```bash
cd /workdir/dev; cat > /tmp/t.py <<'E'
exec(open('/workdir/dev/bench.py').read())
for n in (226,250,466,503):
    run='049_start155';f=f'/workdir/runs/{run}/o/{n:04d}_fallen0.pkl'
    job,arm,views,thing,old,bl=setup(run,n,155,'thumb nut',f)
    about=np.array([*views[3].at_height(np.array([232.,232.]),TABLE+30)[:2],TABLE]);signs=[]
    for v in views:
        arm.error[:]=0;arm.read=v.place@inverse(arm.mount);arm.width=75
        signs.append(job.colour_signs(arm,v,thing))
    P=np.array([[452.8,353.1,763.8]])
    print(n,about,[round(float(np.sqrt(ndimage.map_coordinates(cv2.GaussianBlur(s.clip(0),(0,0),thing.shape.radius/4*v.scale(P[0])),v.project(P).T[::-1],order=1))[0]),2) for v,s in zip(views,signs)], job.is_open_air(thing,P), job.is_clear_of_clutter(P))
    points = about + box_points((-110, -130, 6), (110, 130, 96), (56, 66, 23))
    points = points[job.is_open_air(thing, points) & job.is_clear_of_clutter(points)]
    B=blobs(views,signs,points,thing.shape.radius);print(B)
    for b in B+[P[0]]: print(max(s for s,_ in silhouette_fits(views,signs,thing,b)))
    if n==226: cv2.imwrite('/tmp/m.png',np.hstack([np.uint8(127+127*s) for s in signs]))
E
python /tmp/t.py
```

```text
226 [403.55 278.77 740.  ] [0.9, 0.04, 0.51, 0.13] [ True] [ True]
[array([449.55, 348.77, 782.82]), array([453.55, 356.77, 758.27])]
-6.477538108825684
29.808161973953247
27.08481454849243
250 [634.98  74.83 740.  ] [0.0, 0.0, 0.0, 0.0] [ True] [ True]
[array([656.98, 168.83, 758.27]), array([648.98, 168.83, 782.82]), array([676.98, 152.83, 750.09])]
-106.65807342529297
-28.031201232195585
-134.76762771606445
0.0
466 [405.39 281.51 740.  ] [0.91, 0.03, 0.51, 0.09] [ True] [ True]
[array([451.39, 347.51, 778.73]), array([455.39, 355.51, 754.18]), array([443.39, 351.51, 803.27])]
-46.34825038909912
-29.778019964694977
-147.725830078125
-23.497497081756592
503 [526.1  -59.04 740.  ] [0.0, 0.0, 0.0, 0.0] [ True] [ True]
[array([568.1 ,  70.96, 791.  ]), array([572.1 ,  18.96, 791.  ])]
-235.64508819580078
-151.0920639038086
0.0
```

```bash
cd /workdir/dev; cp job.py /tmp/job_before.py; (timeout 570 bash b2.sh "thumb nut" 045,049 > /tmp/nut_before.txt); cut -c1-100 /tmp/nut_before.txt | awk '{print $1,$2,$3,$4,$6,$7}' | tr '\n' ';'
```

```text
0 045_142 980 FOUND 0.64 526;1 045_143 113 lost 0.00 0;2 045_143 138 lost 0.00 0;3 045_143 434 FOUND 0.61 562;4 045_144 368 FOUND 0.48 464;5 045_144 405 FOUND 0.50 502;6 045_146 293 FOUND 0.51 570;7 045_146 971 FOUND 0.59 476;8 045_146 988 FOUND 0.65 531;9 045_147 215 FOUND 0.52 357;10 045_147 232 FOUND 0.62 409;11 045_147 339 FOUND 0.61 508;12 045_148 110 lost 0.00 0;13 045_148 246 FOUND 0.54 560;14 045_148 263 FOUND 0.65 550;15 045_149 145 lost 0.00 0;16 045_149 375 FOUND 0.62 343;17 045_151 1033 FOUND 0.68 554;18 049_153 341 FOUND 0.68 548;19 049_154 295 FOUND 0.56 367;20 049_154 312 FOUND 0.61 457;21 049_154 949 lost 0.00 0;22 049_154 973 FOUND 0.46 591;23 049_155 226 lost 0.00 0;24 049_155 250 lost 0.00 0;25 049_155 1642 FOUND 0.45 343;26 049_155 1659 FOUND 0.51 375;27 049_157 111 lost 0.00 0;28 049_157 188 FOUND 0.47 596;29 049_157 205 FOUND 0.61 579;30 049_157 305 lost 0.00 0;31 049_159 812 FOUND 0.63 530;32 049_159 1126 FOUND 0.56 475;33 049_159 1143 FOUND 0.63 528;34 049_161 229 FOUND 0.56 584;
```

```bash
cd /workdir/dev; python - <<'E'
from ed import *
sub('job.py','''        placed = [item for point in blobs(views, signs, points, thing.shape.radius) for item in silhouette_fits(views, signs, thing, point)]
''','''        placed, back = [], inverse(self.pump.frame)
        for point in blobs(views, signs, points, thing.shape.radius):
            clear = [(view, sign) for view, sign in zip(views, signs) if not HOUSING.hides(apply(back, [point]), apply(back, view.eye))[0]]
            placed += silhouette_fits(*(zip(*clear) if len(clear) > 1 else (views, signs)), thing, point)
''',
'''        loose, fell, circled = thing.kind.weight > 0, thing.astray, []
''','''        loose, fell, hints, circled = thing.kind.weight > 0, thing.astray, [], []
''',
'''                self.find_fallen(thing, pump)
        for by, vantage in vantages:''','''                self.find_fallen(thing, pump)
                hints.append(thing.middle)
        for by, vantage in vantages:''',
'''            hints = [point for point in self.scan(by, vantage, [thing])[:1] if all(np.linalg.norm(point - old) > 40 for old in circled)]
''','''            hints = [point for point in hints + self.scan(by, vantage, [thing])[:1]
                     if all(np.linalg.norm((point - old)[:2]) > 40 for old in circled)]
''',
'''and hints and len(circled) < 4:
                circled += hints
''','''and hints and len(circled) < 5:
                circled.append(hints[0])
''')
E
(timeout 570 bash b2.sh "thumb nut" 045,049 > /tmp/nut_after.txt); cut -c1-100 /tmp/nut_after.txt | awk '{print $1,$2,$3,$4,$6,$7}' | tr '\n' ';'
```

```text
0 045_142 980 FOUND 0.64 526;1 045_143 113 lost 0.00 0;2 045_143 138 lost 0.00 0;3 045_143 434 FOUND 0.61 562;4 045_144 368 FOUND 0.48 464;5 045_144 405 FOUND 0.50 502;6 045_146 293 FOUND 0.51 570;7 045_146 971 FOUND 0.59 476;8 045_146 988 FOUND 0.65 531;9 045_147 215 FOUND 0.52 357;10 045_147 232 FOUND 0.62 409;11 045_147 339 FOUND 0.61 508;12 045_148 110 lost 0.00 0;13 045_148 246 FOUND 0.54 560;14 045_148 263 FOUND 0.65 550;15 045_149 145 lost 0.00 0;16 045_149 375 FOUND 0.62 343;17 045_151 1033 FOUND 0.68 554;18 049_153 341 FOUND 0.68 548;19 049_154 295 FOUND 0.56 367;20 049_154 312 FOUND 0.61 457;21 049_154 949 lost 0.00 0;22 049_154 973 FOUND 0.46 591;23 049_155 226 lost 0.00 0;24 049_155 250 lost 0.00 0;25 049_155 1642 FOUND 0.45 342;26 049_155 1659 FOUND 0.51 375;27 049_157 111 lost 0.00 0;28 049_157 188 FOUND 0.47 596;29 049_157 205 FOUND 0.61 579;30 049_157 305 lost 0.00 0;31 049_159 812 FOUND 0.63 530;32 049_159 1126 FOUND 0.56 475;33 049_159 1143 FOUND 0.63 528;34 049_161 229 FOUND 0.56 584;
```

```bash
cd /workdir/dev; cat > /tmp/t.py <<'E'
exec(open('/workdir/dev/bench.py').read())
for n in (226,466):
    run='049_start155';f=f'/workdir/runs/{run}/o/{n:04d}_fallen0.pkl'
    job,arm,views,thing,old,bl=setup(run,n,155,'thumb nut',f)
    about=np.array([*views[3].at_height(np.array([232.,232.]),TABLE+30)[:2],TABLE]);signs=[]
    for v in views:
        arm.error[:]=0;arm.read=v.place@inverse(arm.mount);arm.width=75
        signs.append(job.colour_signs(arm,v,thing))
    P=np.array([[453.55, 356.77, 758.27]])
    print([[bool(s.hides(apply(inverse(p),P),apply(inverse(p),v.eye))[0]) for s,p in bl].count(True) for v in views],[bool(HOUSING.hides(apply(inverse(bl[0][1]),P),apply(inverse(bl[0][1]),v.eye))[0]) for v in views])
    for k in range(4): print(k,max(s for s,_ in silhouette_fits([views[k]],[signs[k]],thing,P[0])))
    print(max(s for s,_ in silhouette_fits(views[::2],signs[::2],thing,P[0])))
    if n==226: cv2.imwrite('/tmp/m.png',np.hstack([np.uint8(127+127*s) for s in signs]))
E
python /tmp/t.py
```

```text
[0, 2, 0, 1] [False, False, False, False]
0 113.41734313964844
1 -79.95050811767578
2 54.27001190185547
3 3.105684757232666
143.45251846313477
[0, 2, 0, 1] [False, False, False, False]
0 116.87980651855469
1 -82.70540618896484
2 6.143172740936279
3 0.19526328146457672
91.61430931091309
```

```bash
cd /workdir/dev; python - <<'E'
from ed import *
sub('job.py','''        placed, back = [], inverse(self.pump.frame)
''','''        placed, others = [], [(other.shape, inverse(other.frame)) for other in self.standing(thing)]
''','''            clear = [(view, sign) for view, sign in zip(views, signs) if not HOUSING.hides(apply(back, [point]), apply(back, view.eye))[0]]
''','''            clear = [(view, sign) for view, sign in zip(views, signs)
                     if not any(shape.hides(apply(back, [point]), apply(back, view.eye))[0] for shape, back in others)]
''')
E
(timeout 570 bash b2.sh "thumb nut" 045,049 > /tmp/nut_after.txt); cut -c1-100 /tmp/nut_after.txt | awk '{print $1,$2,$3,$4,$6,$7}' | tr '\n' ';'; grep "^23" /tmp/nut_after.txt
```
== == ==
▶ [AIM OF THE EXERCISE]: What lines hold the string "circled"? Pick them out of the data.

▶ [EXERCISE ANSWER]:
'''        loose, fell, circled = thing.kind.weight > 0, thing.astray, []
''','''        loose, fell, hints, circled = thing.kind.weight > 0, thing.astray, [], []
'''            hints = [point for point in self.scan(by, vantage, [thing])[:1] if all(np.linalg.norm(point - old) > 40 for old in circled)]
                     if all(np.linalg.norm((point - old)[:2]) > 40 for old in circled)]
'''and hints and len(circled) < 4:
                circled += hints
''','''and hints and len(circled) < 5:
                circled.append(hints[0])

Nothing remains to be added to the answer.